Item 1.01 Entry into a Material Definitive Agreement.
     On March 3, 2010, Omeros Corporation (“Omeros”) and Asubio Pharma Co., LTD. (“Asubio”) entered into a License Agreement (the “Agreement”) pursuant to which Omeros received an exclusive license to phosphodiesterase-7 (“PDE7”) inhibitors claimed in certain patents and pending patent applications owned by Asubio for use in the treatment of movement disorders and other specified indications. Omeros intends to use these inhibitors in its PDE7 program, which is based on Omeros’ demonstration of a previously unknown link between PDE7 and any movement disorders, such as Parkinson’s disease and Restless Legs Syndrome.
     Under the Agreement, Omeros has agreed to make development and sales milestone payments to Asubio of up to $23.5 million upon the achievement of certain events, such as successful completion of preclinical toxicology studies; dosing of human subjects in Phase 1, 2 and 3 clinical trials; receipt of marketing approval of a PDE7 inhibitor product; and reaching specified sales milestones.
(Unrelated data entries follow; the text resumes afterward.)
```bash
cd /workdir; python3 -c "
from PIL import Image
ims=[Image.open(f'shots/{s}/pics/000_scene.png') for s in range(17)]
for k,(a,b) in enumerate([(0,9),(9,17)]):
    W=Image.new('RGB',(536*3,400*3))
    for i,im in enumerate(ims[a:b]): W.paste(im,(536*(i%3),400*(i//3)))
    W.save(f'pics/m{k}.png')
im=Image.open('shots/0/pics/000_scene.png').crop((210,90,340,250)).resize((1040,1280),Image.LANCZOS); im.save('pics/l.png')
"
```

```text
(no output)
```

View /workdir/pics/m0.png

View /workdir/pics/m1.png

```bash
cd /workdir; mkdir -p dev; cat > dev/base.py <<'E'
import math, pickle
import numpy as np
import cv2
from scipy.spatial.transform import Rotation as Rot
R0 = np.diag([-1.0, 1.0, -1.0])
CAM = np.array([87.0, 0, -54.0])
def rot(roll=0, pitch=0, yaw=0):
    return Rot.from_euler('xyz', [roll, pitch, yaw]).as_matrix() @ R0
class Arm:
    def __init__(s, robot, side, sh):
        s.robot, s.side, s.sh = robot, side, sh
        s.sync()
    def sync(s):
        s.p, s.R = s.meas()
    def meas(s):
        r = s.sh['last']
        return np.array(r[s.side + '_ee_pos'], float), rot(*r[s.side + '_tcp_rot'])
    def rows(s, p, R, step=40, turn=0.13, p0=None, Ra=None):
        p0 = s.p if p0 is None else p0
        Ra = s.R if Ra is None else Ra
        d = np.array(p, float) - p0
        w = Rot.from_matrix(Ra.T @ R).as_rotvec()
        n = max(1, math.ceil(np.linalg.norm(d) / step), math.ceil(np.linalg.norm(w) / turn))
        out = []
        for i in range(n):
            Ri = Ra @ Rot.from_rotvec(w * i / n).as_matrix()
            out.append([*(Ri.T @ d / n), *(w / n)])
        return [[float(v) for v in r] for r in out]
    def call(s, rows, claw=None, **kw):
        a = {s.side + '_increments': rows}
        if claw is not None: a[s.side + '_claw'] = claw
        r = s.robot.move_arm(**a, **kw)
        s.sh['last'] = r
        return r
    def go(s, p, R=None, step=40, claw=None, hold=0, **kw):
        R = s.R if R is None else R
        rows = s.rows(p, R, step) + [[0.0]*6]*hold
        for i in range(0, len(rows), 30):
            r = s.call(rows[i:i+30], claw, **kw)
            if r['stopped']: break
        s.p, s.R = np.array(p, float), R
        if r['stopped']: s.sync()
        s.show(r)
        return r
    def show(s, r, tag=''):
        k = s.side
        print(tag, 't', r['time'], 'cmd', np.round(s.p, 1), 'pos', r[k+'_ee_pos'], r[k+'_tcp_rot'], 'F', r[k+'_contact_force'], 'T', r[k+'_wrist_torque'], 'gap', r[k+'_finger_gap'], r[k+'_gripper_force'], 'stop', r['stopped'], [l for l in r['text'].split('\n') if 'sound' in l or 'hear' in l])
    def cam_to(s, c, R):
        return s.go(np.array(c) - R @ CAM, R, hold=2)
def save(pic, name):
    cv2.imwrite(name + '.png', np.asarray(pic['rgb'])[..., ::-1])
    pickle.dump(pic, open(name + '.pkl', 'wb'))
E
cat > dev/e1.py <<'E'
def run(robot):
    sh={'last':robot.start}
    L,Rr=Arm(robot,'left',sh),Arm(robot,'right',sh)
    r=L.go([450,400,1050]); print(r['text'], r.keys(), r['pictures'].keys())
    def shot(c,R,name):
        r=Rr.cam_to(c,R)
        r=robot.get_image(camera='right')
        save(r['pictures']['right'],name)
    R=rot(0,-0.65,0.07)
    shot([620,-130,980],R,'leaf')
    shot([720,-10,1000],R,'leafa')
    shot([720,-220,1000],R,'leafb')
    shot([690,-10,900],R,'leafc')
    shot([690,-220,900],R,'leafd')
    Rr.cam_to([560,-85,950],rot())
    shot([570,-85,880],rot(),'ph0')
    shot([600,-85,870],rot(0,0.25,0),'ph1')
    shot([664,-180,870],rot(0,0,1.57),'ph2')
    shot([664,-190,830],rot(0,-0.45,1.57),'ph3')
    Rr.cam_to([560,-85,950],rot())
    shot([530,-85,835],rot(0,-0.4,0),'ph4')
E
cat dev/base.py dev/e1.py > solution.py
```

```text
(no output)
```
In addition, Asubio is entitled to receive from Omeros a low single-digit percentage royalty of any net sales of a PDE7 inhibitor licensed under the Agreement by Omeros and/or its sublicensee(s), provided that if the sales are made by an Omeros sublicensee, then the amount payable by Omeros to Asubio is capped at an amount equal to a low double-digit percentage of all royalty and specified milestone payments received by Omeros from the sublicensee.
     The term of the Agreement continues so long as there is a valid, subsisting and enforceable claim in any patents covered by the Agreement. The Agreement may be terminated sooner by Omeros, with or without cause, upon 90 days advance written notice or by either party following a material breach of the Agreement by the other party that has not been cured within 90 days or immediately if the other party is insolvent or bankrupt. Asubio also has the right to terminate the Agreement if Omeros and its sublicensee(s) cease to conduct all research, development and/or commercialization activities for a PDE7 inhibitor covered by the Agreement for a period of six consecutive months, in which case all rights held by Omeros under Asubio’s patents will revert to Asubio.
     In connection with the pending business reorganization of Asubio, Omeros has been informed by the parent company of Asubio, Daiichi-Sankyo, Company, Limited, that it intends to succeed to all of Asubio’s rights and obligations under the License Agreement on April 1, 2010.
     The foregoing description of the Agreement is only a summary of its material terms and does not purport to be complete.
Item 9.01 Financial Statements and Exhibits.
     (d) Exhibits.
     
Exhibit    
Number   Description
99.1
  Press release dated March 9, 2010 announcing License Agreement between Omeros Corporation and Asubio Pharma Co., Ltd.

 


 

SIGNATURES
     Pursuant to the requirements of the Securities Exchange Act of 1934, the registrant has duly caused this report to be signed on its behalf by the undersigned hereunto duly authorized.
         
  OMEROS CORPORATION
 
 
  By:   /s/ Gregory A. Demopulos    
    Gregory A. Demopulos, M.D.   
    President, Chief Executive Officer, Chief Medical Officer and Chairman of the Board of Directors   
 
Date: March 9, 2010

 


 

EXHIBIT INDEX
     
Exhibit    
Number   Description
99.1
  Press release dated March 9, 2010 announcing License Agreement between Omeros Corporation and Asubio Pharma Co., Ltd.